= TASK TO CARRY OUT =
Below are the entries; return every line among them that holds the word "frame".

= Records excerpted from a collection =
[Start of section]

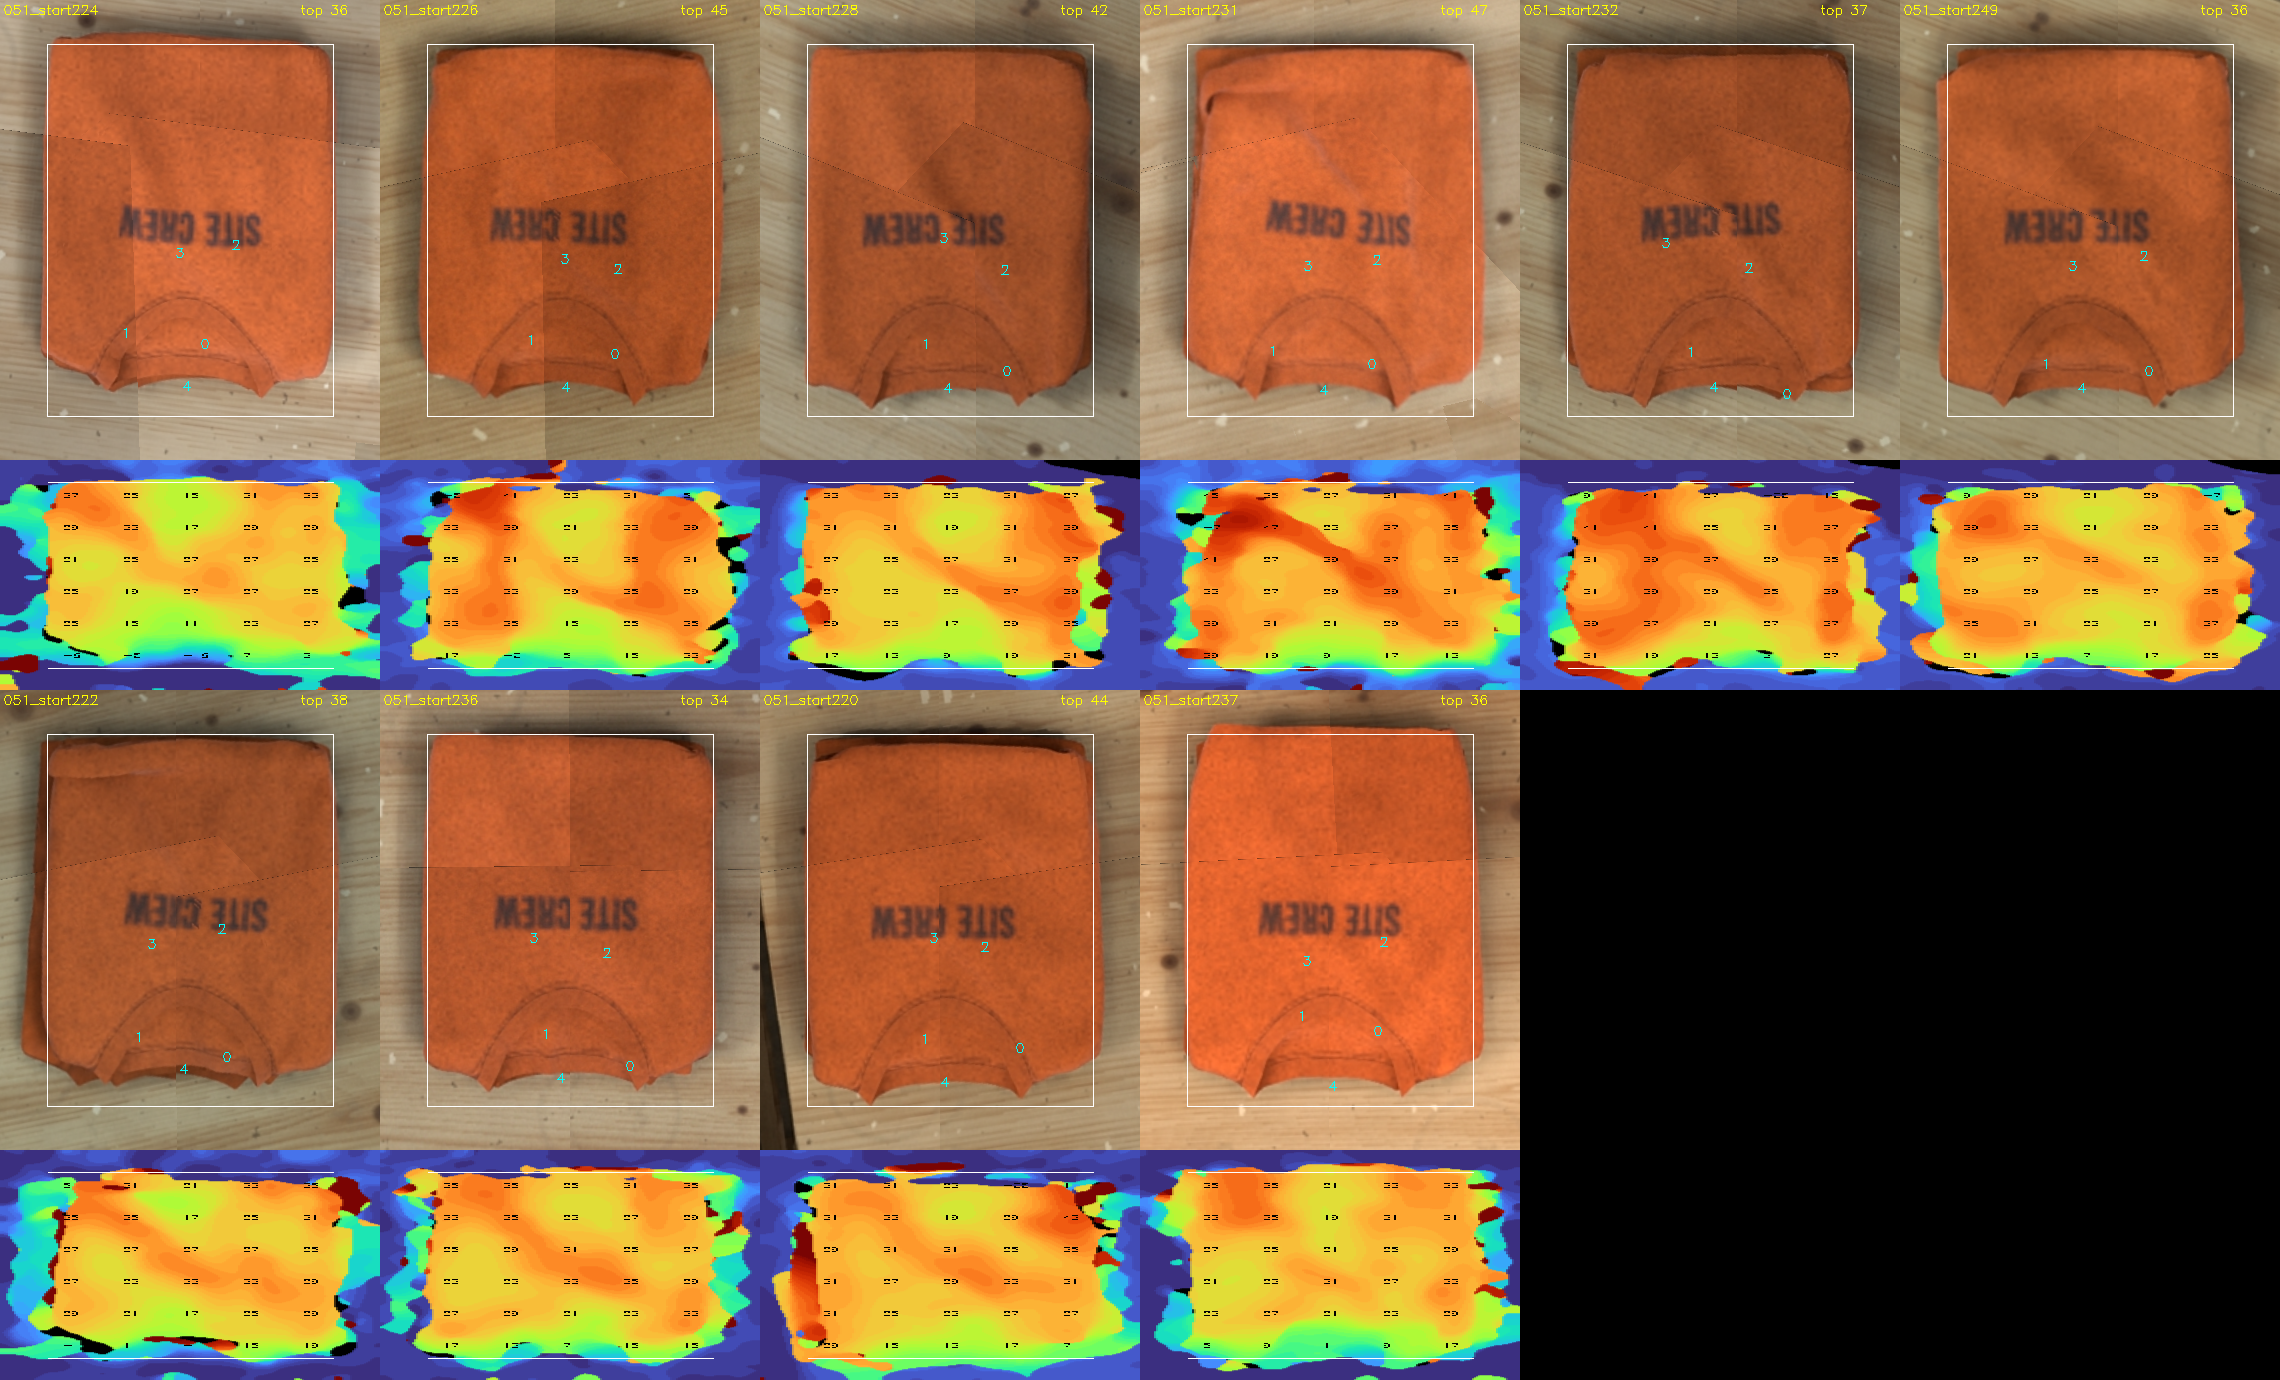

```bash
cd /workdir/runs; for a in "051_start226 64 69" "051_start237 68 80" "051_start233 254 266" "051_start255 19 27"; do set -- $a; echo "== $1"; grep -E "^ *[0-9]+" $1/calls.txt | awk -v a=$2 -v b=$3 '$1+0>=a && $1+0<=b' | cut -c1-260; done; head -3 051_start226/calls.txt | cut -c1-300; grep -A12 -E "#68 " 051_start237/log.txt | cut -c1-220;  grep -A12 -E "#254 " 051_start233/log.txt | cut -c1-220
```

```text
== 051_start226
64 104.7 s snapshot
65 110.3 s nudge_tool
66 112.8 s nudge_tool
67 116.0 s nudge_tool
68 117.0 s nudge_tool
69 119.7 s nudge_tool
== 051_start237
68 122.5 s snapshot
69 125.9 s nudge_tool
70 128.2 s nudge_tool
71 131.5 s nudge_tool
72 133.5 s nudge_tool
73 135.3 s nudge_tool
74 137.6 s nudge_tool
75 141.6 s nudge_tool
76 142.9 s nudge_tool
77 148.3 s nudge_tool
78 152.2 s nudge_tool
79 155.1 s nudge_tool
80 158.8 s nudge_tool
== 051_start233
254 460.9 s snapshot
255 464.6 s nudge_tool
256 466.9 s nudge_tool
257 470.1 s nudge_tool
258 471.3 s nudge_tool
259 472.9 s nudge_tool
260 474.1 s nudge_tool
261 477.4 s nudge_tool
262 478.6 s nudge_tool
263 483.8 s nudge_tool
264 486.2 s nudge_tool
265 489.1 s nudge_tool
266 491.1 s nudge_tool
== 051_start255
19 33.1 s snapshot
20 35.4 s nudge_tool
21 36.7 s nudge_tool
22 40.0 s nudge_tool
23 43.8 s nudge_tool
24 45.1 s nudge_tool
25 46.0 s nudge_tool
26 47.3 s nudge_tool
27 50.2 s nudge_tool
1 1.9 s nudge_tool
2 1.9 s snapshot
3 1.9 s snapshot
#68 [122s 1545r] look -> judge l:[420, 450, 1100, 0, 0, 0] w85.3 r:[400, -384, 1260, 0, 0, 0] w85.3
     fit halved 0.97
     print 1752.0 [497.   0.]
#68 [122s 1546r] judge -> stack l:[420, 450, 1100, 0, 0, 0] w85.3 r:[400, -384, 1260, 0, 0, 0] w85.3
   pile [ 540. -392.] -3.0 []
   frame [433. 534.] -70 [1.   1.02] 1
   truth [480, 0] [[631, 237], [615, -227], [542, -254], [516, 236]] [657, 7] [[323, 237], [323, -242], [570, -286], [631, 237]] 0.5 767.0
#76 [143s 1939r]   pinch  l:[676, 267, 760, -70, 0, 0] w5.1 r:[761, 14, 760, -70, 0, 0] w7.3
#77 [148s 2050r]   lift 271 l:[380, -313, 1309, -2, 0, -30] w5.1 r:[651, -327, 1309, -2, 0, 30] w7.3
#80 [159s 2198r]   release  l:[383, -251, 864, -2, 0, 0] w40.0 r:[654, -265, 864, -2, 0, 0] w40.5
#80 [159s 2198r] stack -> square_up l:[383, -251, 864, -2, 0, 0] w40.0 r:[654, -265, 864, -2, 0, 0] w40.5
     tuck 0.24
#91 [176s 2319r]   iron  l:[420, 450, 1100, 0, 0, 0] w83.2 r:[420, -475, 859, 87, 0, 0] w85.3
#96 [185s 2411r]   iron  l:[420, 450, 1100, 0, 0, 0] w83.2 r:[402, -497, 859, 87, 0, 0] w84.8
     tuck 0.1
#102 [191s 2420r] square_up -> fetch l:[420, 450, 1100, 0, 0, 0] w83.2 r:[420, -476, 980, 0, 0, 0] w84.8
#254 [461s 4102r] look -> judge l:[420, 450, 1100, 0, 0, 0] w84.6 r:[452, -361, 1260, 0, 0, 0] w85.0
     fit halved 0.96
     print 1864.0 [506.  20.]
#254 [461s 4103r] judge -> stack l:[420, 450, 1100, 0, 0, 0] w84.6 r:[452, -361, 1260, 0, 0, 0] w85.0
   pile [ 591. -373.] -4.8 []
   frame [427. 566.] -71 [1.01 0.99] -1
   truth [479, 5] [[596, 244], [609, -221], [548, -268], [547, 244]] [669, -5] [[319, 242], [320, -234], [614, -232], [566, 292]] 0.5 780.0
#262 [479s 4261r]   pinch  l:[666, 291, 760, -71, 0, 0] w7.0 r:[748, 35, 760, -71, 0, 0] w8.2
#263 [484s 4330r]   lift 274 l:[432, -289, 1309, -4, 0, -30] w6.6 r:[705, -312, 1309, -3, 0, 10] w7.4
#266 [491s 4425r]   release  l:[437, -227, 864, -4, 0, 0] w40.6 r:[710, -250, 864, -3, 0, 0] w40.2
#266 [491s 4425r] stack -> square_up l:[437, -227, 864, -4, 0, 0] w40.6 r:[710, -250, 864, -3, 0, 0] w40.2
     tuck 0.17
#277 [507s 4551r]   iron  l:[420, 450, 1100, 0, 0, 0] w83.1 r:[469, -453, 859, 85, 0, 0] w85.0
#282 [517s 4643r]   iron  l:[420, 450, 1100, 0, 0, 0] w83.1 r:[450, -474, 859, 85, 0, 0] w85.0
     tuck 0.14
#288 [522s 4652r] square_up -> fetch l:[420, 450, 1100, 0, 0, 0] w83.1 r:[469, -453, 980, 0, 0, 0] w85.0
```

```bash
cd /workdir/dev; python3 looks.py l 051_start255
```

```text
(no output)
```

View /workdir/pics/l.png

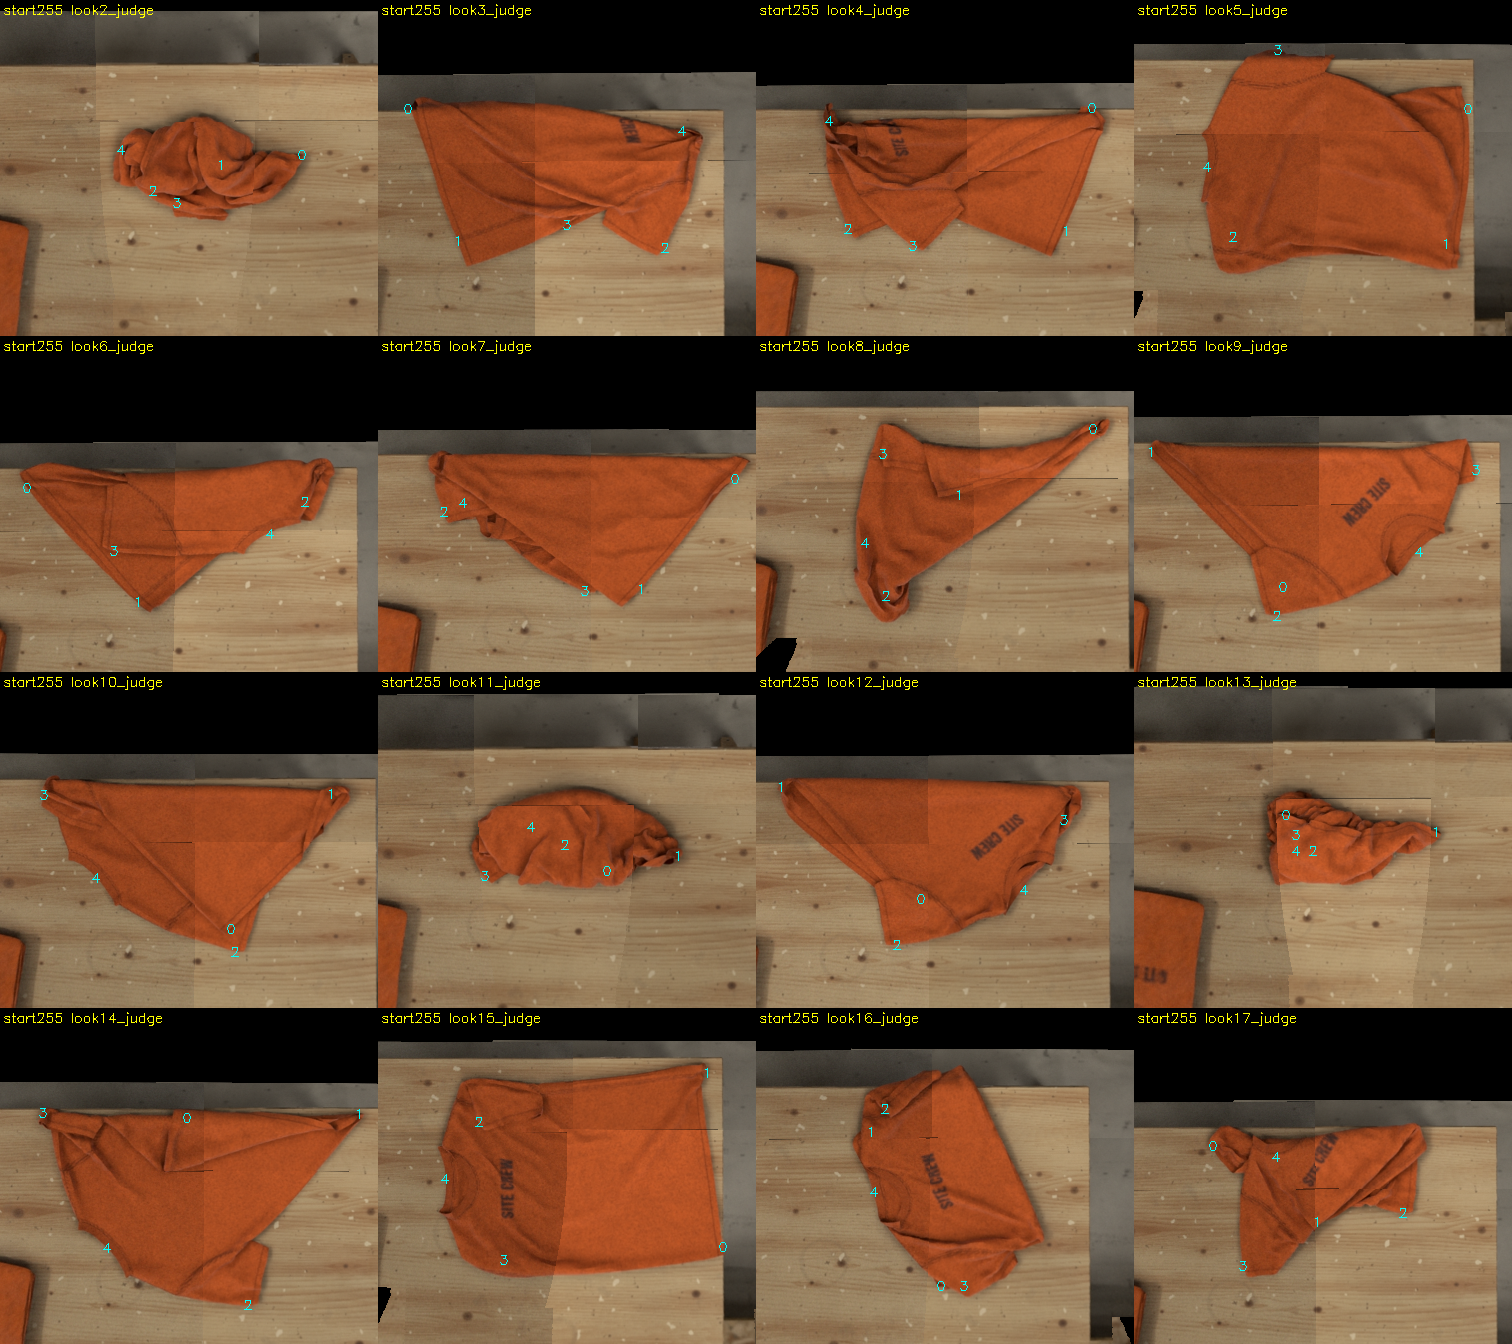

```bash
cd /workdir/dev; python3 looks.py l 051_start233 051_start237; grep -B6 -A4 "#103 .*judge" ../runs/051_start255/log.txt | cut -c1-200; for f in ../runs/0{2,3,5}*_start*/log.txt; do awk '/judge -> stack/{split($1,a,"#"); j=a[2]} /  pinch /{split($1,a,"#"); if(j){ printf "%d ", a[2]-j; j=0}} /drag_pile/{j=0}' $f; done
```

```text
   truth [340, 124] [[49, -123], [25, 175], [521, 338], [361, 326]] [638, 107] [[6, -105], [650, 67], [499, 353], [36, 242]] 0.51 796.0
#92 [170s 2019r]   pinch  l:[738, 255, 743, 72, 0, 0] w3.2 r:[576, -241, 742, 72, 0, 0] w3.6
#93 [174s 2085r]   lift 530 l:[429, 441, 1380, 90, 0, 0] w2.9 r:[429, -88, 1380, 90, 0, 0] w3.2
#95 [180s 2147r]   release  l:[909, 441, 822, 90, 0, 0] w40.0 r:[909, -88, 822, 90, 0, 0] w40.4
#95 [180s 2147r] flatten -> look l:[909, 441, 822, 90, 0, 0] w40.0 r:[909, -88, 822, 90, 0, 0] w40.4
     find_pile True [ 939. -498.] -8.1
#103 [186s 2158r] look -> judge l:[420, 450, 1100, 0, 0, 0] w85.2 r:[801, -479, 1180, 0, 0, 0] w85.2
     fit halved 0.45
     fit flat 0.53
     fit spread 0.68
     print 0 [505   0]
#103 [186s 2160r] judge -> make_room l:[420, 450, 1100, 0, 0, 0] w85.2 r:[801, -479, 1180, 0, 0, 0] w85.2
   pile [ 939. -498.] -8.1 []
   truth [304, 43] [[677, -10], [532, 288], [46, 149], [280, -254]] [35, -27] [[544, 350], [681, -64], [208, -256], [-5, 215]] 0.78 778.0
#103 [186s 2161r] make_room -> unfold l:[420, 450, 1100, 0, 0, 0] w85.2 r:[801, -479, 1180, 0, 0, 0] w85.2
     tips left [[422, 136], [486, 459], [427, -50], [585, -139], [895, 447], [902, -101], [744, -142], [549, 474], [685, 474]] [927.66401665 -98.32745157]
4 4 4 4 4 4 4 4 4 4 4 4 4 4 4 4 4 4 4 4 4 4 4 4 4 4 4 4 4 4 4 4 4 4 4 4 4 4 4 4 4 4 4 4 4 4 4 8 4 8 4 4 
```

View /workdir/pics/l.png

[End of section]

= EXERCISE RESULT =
   frame [433. 534.] -70 [1.   1.02] 1
   frame [427. 566.] -71 [1.01 0.99] -1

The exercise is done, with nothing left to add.